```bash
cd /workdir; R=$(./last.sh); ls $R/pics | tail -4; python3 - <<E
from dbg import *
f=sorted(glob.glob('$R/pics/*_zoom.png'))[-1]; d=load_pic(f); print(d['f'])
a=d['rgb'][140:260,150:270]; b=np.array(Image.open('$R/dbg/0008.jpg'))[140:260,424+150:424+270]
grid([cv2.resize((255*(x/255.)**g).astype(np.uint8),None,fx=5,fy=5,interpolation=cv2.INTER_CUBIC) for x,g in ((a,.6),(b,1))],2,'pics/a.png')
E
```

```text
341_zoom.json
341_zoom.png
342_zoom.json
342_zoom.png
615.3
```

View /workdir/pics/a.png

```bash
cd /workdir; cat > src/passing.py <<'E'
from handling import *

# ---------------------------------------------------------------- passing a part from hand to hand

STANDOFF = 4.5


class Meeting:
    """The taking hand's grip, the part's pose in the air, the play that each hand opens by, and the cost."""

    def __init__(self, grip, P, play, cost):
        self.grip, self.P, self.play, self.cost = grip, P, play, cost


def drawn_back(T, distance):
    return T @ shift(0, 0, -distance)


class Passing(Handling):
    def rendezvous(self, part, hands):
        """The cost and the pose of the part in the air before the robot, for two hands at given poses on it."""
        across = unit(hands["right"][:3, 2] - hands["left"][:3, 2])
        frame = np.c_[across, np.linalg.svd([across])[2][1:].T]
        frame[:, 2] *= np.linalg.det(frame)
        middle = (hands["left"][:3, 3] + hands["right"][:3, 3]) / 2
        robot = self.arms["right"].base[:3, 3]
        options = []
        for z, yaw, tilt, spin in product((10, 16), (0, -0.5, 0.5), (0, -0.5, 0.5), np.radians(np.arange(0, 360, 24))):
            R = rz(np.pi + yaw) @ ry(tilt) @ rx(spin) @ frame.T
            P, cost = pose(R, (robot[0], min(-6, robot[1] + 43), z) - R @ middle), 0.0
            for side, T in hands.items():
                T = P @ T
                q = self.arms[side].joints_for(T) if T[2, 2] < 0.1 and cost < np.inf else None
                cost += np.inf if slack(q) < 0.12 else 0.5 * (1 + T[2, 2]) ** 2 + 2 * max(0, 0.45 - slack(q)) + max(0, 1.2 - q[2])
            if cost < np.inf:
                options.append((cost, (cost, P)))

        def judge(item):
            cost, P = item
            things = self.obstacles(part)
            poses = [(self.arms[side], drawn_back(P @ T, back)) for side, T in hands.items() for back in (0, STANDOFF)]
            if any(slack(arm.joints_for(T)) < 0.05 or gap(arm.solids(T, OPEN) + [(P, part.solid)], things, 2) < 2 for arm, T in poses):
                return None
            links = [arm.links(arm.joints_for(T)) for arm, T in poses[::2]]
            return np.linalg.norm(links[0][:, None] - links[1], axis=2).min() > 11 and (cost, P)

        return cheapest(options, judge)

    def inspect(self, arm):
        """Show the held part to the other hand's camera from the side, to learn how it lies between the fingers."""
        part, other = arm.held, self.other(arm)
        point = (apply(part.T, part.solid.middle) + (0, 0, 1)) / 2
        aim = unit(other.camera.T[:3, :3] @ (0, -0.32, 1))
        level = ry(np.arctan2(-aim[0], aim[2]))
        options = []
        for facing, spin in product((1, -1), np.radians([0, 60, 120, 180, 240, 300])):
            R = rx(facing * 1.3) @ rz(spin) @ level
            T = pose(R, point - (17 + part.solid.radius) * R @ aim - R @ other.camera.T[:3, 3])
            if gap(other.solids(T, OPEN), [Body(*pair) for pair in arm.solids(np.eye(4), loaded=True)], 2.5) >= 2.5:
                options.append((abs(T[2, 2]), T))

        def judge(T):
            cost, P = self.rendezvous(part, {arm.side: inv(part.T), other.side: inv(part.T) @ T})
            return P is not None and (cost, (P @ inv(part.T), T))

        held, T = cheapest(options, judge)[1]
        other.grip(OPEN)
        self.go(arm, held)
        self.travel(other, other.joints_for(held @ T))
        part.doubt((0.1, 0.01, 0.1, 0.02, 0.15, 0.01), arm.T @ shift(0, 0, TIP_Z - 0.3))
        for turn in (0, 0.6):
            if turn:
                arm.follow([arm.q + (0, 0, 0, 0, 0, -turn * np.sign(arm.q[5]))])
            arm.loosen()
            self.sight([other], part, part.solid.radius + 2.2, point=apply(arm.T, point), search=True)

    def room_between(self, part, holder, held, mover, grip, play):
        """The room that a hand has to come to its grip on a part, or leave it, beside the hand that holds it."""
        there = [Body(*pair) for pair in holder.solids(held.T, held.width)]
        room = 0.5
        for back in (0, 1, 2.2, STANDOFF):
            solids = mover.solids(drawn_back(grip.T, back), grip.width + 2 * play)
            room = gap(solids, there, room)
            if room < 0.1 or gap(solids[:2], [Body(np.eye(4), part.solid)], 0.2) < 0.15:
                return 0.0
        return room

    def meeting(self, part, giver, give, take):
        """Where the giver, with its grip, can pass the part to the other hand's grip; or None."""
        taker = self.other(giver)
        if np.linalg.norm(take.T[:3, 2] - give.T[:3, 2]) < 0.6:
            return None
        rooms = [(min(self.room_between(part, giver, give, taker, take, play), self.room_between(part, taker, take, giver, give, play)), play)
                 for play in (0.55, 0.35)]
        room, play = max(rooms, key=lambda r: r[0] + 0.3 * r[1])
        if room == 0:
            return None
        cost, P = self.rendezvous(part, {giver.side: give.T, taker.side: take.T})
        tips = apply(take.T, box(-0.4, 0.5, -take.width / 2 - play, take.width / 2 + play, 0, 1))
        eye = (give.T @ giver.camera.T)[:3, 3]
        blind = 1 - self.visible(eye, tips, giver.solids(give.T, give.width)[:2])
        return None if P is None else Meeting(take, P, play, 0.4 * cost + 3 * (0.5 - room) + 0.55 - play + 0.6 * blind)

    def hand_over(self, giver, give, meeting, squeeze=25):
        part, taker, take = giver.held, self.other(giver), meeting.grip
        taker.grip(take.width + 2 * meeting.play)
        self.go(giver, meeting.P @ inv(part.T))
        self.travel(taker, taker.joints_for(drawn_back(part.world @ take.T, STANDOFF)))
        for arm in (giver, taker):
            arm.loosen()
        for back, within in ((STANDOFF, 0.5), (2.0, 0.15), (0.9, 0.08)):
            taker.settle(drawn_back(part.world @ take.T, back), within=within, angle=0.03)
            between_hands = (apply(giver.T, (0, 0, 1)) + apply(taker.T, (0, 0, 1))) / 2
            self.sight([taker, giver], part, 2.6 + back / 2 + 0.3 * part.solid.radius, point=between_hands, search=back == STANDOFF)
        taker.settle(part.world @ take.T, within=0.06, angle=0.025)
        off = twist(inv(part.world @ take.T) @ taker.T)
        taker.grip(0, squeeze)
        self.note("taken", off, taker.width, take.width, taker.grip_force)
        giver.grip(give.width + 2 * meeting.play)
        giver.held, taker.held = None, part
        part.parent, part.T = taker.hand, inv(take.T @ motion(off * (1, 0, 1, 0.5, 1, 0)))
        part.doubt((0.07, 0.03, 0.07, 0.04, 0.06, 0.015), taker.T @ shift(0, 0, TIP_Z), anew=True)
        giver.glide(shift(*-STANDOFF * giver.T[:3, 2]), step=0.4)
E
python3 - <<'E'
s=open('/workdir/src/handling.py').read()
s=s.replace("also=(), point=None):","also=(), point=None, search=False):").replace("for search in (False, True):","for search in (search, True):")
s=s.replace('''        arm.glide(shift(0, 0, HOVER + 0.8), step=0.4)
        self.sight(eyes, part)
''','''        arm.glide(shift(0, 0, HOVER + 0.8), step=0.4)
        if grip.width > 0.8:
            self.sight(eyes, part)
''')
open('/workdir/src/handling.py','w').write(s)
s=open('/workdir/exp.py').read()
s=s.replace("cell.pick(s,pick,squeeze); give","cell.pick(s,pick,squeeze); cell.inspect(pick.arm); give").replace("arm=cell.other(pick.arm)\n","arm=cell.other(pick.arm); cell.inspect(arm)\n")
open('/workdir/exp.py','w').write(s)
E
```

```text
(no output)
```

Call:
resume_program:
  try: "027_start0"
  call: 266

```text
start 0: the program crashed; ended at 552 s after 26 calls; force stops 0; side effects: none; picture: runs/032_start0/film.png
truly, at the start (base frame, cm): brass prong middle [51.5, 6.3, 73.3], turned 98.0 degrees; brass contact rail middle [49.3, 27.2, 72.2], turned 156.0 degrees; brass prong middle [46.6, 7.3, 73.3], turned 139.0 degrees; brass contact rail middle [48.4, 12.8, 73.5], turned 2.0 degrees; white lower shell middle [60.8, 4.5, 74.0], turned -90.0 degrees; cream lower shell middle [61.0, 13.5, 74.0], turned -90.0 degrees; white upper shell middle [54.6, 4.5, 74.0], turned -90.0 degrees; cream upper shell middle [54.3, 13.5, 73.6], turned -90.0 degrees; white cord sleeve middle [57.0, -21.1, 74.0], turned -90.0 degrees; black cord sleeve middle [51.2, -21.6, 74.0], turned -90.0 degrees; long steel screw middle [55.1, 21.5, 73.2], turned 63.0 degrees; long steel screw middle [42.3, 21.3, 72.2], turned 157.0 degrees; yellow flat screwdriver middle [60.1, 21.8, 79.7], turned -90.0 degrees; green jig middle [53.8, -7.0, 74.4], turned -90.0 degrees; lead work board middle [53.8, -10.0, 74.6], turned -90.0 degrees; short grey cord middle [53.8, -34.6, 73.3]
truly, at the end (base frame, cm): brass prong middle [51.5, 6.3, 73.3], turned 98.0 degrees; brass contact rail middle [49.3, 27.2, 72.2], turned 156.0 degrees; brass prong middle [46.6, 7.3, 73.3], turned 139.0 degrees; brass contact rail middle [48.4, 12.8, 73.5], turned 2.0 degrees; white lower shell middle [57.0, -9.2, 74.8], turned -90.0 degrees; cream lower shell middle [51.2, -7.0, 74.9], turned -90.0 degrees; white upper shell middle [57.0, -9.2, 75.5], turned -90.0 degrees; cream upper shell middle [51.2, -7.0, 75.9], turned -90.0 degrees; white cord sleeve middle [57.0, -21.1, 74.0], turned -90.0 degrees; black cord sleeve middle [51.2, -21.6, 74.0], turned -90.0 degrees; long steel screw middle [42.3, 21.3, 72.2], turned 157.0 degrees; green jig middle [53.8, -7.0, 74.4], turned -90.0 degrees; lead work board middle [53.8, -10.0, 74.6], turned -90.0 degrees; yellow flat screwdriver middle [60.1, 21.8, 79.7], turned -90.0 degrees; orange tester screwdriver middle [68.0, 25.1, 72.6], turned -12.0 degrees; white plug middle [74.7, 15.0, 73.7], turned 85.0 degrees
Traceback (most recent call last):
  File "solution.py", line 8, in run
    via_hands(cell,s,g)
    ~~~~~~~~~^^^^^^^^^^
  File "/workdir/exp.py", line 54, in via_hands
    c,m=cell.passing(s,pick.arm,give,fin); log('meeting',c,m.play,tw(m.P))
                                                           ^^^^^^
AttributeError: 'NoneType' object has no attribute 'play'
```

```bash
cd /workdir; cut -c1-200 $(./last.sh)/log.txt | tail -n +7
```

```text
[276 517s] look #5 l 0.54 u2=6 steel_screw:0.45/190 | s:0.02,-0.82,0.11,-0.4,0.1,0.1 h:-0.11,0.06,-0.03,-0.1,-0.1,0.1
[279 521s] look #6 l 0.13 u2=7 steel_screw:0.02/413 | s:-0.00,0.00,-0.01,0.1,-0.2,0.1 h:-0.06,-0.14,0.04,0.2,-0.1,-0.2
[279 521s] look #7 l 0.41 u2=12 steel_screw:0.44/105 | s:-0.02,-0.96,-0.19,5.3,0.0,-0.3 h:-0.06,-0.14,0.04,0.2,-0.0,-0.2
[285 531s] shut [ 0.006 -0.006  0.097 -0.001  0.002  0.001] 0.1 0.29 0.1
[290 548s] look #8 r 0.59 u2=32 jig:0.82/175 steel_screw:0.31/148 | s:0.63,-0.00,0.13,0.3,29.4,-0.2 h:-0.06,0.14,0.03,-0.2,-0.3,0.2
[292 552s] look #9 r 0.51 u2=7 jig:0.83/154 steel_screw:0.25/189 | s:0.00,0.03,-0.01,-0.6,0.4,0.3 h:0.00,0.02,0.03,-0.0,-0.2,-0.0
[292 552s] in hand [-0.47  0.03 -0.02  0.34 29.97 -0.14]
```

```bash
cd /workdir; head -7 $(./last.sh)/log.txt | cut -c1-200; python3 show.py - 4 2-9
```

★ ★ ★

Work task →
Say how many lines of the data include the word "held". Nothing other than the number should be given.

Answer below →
9